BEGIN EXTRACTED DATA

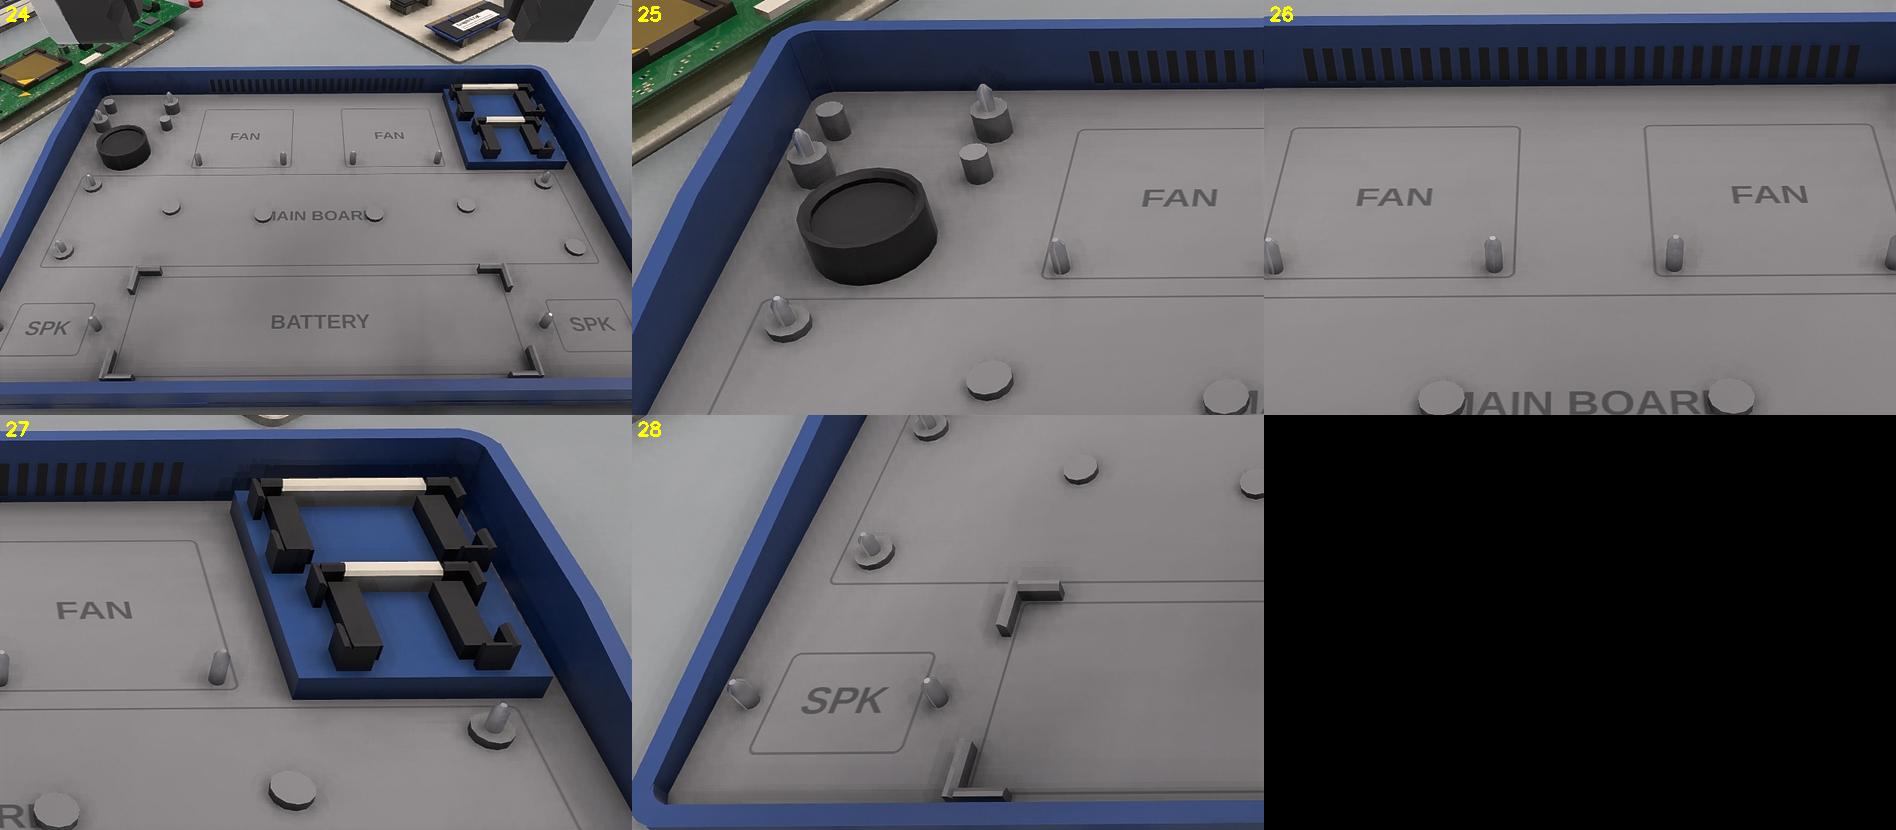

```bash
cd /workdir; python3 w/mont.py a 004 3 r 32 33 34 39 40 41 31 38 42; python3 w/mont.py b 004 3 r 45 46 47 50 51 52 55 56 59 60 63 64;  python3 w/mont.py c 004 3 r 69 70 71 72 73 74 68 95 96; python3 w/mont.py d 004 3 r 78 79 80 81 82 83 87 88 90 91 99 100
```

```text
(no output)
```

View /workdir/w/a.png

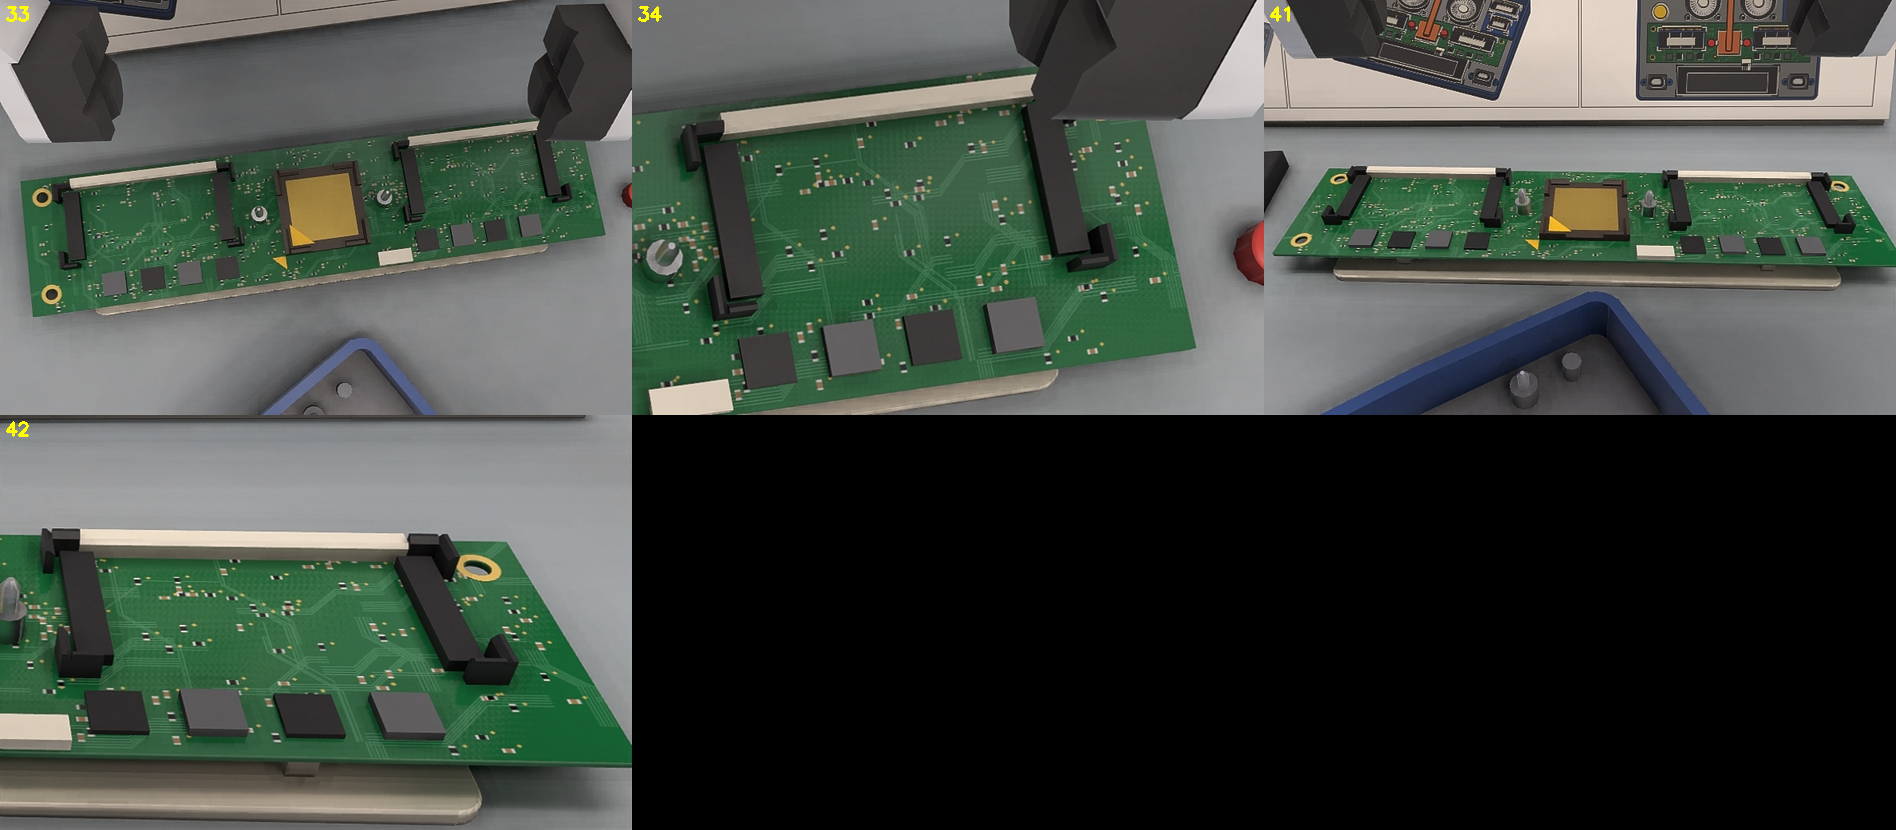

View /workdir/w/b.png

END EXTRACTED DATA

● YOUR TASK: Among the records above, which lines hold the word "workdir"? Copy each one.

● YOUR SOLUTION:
cd /workdir; python3 w/mont.py a 004 3 r 32 33 34 39 40 41 31 38 42; python3 w/mont.py b 004 3 r 45 46 47 50 51 52 55 56 59 60 63 64;  python3 w/mont.py c 004 3 r 69 70 71 72 73 74 68 95 96; python3 w/mont.py d 004 3 r 78 79 80 81 82 83 87 88 90 91 99 100
View /workdir/w/a.png
View /workdir/w/b.png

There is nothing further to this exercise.